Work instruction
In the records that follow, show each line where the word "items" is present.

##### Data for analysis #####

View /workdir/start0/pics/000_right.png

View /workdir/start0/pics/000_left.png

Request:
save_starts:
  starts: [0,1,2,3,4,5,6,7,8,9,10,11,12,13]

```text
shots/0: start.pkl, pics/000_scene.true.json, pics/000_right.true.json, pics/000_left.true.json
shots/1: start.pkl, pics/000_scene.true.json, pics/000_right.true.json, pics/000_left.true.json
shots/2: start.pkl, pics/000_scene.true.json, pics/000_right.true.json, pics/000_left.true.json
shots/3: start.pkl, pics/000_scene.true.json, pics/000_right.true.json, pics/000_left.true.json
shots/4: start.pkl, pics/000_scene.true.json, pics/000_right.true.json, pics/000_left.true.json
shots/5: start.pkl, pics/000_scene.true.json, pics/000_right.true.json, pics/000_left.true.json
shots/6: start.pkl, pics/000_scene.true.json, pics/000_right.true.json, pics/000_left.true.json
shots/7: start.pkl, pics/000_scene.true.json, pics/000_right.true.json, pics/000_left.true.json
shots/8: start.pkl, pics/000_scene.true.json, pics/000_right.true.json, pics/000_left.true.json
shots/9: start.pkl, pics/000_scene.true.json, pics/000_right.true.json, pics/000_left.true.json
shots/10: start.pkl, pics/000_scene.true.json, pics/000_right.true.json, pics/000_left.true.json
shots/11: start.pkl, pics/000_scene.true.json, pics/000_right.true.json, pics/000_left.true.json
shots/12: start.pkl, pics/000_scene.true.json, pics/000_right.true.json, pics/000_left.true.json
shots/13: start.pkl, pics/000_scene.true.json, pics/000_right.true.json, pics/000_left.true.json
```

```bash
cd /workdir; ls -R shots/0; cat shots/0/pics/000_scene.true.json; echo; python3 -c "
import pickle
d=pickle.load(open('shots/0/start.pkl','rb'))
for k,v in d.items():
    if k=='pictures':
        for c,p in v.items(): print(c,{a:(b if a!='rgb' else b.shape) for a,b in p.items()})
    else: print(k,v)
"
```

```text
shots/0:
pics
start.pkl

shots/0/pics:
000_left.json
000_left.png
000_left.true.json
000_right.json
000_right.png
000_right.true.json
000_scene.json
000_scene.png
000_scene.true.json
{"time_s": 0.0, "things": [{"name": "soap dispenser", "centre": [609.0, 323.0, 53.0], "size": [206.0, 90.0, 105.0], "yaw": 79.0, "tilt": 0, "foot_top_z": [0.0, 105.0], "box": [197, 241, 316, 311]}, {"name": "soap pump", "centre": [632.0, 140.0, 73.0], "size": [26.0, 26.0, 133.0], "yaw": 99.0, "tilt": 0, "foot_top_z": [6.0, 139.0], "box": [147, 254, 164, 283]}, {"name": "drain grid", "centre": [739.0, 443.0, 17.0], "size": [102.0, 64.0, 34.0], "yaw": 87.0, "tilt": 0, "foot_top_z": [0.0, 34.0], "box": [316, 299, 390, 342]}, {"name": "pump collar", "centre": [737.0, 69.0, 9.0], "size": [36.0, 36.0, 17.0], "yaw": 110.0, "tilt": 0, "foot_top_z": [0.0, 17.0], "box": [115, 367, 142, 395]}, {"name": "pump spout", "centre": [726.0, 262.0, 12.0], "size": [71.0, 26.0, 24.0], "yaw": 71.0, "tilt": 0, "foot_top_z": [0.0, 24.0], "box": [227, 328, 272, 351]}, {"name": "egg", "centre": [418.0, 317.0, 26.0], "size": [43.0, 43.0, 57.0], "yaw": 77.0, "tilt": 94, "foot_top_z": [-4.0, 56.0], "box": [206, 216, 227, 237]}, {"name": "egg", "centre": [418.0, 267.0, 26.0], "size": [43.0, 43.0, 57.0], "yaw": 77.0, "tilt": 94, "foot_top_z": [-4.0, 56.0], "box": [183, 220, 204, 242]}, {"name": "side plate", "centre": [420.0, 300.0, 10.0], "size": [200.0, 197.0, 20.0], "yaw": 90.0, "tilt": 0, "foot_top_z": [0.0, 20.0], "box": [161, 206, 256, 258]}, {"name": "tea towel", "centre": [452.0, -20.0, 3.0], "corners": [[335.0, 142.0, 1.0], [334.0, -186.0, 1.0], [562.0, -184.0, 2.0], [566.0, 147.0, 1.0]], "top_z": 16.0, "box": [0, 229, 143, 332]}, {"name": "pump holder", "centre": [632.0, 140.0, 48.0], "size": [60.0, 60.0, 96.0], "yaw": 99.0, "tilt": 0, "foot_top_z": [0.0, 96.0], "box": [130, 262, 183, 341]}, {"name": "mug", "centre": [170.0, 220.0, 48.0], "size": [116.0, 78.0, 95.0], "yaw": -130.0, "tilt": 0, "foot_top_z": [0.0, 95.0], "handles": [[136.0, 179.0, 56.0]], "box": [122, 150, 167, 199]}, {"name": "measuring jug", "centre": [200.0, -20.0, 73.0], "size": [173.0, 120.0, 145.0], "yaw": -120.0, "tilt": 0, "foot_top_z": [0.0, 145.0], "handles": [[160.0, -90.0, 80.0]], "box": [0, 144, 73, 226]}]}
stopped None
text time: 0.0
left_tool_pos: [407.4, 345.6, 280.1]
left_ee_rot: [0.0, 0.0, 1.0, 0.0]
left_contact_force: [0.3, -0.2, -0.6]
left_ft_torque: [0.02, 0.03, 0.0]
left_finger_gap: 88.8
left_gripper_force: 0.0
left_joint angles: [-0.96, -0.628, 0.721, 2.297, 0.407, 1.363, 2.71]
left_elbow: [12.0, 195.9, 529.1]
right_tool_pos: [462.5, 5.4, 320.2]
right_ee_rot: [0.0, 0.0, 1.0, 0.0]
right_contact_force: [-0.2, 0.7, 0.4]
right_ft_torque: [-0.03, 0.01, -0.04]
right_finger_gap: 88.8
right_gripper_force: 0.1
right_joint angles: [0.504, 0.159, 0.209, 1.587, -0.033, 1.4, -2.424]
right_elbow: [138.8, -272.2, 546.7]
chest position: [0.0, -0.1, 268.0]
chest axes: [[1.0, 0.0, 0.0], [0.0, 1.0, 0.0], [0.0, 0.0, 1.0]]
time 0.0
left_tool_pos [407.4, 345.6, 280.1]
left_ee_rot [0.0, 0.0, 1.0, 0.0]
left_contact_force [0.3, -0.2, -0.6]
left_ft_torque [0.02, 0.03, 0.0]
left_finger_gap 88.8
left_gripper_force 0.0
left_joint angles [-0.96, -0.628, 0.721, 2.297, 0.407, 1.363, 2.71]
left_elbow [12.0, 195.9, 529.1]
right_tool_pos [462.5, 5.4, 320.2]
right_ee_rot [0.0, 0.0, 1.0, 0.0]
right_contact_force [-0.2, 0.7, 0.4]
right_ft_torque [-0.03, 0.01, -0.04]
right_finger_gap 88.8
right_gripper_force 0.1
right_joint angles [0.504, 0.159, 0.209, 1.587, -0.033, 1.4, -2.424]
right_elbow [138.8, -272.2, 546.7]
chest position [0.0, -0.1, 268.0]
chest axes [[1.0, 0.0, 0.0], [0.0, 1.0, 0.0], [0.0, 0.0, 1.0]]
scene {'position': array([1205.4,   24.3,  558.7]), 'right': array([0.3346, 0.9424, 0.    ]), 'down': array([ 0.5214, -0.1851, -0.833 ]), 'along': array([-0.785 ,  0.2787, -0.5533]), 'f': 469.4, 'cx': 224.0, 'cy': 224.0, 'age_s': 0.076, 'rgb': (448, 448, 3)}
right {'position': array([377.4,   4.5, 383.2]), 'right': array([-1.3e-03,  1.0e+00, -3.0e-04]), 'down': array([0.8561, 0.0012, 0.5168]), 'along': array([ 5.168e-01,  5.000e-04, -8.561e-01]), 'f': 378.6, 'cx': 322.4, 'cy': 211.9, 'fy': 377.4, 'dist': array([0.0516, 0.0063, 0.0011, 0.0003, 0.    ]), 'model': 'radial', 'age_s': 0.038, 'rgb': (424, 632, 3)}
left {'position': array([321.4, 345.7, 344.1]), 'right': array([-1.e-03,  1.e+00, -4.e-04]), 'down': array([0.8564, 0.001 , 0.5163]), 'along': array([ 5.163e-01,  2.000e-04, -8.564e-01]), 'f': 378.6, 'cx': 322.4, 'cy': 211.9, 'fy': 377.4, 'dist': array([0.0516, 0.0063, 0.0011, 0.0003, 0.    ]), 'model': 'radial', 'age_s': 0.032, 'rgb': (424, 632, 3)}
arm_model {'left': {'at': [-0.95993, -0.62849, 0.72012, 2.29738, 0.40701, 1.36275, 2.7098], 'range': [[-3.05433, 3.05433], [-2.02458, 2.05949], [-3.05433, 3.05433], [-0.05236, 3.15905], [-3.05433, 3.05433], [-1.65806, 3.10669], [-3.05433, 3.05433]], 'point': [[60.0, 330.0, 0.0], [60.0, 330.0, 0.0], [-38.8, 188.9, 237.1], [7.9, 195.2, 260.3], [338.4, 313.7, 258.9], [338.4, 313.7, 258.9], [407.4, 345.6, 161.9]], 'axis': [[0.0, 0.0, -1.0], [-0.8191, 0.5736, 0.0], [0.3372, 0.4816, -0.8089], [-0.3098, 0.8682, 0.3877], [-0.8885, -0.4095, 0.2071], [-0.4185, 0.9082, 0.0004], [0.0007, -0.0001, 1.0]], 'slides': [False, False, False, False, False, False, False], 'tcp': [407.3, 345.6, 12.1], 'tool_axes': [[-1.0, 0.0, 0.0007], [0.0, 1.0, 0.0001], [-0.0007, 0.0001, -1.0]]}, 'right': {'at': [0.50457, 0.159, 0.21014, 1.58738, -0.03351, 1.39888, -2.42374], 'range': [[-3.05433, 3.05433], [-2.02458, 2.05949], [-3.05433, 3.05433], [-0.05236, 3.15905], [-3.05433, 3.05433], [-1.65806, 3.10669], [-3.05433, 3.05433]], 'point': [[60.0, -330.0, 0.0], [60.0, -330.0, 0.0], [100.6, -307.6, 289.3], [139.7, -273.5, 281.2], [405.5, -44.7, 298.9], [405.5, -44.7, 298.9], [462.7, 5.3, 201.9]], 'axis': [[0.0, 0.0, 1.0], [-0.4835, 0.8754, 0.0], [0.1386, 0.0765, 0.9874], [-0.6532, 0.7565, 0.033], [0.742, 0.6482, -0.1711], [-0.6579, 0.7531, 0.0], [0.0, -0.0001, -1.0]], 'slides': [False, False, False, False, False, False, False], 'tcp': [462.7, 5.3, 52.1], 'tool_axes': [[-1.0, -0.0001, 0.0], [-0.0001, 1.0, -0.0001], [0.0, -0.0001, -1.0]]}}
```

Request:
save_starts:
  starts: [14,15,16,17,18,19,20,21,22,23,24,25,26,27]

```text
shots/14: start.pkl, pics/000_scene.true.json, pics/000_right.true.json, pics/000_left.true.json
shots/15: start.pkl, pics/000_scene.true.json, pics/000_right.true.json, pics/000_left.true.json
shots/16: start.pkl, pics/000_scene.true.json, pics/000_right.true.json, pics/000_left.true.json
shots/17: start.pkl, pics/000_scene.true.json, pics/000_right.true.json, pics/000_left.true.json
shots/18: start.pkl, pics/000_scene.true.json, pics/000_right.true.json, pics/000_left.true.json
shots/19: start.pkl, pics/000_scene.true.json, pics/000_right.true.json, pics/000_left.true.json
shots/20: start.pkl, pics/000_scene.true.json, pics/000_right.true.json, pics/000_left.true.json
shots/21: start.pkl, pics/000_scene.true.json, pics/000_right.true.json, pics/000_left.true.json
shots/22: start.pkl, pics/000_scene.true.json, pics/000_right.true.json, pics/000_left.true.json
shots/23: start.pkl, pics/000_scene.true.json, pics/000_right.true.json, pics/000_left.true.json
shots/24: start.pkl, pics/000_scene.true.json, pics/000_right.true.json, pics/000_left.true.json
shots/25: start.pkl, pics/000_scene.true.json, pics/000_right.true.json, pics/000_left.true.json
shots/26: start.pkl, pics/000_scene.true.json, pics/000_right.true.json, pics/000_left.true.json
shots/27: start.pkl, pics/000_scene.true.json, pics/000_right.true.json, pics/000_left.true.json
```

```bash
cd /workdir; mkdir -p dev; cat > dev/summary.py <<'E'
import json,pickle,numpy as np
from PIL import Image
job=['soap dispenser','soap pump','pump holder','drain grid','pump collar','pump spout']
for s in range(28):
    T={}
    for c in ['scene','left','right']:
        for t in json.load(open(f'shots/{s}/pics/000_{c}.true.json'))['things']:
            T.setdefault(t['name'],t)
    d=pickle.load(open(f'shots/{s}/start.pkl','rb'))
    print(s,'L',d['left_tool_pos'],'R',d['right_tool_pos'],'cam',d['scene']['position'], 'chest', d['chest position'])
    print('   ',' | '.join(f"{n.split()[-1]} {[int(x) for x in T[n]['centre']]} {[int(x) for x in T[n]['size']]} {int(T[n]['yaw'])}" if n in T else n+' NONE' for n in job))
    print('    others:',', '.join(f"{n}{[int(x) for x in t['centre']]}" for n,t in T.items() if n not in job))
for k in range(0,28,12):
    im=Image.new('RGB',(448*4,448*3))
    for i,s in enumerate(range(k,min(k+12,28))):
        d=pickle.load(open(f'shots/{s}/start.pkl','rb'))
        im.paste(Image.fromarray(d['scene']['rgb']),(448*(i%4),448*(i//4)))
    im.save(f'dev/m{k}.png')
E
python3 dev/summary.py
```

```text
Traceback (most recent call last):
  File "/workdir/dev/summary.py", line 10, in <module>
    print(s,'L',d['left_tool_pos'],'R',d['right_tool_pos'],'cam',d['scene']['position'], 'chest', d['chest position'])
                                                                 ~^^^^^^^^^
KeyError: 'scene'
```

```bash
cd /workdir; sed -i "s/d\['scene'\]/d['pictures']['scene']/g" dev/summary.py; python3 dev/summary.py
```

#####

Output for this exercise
for k,v in d.items():
        for c,p in v.items(): print(c,{a:(b if a!='rgb' else b.shape) for a,b in p.items()})
    print('    others:',', '.join(f"{n}{[int(x) for x in t['centre']]}" for n,t in T.items() if n not in job))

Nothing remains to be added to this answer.